By Evgeny Gusyatinskiy
Independent Moscow film collective Stereotactic meld sound and vision together in fascinating new ways. While their work does have a Russian touch, it’s certainly not a stereotypical one.
It’s the beginning of March, and we’re in the collective’s studio in central Moscow. Skateboards are scattered around the floor and books on film theory are strewn on tables. The atmosphere is charged with breaking news of Russian action in Crimea alongside reports of attacks on Pussy Riot and a new wave of arrests of citizens who dare to protest against Putin’s regime. It’s impossible not to talk politics. “No stress, no progress,” Stereotactic co-founder Pavel Karykhalin says when asked whether he and his comrades have ever thought of leaving their homeland. “We have all taken part in protest marches. Some of us became disillusioned, but some are still inspired. It’s all quite muddy. Because of the ferocious information war launched by the government, the truth is blurred, and it’s becoming more and more difficult to take a stand and make a statement that would not sound absurd. But we have never wanted to move abroad.”
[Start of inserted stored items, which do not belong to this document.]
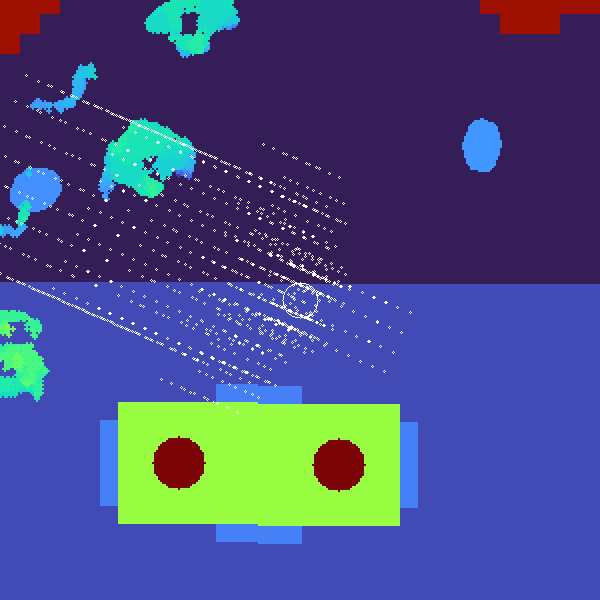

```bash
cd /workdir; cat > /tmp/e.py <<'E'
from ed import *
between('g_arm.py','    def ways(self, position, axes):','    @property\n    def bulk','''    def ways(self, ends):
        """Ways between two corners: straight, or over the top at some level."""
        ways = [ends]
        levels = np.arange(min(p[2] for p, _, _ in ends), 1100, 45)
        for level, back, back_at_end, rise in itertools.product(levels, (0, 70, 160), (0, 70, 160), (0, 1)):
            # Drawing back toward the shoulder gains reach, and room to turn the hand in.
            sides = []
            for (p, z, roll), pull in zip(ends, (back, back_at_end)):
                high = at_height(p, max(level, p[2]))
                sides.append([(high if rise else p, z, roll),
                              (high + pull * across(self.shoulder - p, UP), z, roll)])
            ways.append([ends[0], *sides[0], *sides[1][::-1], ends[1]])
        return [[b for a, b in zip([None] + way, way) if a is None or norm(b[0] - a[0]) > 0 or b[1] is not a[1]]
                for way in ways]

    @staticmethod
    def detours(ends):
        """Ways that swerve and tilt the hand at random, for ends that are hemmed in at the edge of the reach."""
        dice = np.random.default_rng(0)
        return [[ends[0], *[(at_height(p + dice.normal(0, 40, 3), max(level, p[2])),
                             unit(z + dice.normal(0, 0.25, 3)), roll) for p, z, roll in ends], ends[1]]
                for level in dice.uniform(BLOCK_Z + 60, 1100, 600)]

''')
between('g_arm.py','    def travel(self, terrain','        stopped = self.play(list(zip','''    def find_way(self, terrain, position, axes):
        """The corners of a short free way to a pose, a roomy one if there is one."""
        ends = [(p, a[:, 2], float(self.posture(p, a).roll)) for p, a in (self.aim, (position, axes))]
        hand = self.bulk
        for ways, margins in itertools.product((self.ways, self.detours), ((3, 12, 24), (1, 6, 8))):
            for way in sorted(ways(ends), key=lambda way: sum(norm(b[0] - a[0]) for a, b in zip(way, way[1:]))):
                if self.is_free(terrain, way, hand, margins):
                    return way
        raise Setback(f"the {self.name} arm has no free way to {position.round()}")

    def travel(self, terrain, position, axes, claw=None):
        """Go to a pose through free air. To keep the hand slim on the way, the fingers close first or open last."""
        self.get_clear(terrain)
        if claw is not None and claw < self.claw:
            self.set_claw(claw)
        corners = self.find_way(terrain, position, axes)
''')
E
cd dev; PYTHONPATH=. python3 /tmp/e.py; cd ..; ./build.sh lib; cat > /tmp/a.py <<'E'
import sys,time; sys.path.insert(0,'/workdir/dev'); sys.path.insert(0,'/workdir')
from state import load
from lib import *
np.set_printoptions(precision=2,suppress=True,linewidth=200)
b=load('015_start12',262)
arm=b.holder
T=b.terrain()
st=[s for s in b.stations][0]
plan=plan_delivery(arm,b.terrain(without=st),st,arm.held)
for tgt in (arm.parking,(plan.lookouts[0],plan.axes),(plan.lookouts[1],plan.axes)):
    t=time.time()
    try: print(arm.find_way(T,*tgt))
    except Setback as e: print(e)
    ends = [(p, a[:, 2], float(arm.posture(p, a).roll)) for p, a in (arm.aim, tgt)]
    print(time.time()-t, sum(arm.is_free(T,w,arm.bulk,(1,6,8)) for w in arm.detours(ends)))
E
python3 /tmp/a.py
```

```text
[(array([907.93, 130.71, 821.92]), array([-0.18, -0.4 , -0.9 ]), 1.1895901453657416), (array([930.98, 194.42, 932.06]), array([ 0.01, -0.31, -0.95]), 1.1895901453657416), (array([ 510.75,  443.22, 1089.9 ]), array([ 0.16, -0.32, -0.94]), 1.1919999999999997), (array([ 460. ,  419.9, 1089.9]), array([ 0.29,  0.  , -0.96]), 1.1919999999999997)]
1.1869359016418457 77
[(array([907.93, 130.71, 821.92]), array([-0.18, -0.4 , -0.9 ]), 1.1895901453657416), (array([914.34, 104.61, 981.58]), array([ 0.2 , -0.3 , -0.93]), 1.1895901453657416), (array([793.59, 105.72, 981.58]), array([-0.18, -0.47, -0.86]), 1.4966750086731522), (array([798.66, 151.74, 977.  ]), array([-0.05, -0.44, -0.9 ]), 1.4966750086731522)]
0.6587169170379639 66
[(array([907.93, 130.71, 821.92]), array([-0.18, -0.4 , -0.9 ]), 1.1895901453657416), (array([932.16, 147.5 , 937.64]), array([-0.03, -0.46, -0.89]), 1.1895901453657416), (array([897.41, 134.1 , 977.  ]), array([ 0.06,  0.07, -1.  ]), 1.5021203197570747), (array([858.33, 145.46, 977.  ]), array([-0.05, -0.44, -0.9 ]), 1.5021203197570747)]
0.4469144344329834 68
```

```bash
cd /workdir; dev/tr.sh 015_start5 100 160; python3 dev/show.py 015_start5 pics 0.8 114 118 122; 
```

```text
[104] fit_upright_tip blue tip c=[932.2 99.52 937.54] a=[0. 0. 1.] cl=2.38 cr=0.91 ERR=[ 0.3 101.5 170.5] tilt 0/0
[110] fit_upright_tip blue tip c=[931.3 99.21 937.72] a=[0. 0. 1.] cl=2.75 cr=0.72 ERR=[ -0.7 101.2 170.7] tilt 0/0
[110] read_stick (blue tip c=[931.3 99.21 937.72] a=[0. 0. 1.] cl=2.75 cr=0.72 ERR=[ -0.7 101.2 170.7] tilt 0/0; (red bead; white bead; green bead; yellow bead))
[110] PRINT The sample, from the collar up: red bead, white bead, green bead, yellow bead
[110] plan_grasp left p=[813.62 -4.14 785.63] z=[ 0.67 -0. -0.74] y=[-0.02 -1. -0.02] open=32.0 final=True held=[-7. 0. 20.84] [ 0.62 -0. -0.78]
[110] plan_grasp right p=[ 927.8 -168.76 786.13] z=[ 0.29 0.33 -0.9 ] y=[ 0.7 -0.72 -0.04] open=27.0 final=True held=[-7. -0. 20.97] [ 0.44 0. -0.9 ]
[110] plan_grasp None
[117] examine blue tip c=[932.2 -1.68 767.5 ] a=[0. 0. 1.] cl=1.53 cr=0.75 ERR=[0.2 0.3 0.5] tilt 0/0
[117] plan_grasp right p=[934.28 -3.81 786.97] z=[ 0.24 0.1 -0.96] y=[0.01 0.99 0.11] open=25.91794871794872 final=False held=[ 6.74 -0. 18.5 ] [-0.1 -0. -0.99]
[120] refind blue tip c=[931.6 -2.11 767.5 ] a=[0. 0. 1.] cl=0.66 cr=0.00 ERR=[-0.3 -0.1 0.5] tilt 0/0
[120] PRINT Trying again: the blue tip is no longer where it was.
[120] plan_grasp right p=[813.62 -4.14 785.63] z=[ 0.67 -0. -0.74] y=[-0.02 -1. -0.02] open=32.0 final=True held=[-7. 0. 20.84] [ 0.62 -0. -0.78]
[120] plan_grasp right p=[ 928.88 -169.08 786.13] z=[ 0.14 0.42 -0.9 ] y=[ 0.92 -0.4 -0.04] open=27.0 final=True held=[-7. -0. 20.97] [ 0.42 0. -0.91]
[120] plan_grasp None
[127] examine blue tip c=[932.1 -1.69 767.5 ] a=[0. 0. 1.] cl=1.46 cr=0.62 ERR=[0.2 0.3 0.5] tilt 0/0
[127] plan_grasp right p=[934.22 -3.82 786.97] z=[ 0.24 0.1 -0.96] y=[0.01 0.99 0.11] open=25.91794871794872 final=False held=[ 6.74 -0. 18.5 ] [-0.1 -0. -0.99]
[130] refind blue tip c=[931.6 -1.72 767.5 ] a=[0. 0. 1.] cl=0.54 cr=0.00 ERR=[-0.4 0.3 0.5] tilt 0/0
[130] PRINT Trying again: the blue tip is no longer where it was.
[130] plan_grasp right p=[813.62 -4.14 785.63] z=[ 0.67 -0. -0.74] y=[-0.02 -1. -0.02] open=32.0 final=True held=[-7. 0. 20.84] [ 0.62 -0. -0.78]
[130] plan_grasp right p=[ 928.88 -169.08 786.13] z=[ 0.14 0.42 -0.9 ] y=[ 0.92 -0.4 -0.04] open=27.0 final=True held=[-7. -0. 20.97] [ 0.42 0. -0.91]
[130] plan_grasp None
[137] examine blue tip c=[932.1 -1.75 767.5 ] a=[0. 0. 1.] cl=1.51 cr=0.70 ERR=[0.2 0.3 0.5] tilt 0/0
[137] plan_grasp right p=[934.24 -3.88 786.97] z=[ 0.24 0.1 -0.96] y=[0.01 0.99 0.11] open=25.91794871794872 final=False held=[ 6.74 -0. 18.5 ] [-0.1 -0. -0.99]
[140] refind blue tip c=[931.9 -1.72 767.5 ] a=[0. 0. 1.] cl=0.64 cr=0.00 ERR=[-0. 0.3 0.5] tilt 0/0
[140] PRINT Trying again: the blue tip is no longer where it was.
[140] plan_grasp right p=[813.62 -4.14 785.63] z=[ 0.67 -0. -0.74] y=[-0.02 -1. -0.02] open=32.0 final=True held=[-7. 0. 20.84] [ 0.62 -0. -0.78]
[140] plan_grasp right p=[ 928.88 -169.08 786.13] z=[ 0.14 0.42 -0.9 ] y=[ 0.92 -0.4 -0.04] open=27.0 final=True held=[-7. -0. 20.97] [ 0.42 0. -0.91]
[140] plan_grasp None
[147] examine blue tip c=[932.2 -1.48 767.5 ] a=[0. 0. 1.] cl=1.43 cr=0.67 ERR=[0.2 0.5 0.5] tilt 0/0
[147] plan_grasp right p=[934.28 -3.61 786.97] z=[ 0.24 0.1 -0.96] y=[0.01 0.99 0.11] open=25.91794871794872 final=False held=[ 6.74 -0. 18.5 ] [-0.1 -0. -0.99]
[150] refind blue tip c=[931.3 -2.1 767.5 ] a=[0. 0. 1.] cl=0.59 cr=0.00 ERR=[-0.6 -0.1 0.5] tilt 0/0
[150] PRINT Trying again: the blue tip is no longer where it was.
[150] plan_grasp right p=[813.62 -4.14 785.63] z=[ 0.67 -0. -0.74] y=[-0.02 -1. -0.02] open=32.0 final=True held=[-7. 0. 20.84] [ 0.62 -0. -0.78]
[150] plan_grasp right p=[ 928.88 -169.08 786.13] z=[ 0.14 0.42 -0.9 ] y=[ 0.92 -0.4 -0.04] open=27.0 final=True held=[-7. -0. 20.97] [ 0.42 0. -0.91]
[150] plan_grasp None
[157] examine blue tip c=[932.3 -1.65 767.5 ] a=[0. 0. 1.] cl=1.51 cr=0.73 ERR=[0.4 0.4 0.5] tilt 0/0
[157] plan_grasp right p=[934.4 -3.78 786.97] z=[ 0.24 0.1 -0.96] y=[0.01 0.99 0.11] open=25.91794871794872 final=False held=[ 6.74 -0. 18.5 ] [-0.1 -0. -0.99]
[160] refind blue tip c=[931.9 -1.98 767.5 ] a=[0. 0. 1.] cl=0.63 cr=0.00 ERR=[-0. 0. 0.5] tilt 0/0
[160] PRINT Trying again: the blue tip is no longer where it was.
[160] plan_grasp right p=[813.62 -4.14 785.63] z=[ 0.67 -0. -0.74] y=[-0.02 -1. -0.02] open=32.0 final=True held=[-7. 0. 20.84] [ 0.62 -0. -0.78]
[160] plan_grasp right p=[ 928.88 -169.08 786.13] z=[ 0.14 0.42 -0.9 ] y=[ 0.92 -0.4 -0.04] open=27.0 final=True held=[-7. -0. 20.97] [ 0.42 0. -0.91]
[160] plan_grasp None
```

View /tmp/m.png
Karykhalin is 31 years old and thinks he belongs to a generation that doesn’t yet have a manifesto. “Our generation is like an untold story. It’s not represented yet, and there are very few reflections on it. Thirty years ago there was (cult experimental Soviet-era rock film) Assa. Now there’s a feeling that something like that might happen again. There is a feeling of being involved in this process, though it is still a bit uncertain. We know a lot of young talented artists who are real outsiders. Their ideas are radically different. They belong to the under-underground – some of them are in trouble with the law – and what we want to do is take them out of the shadows.”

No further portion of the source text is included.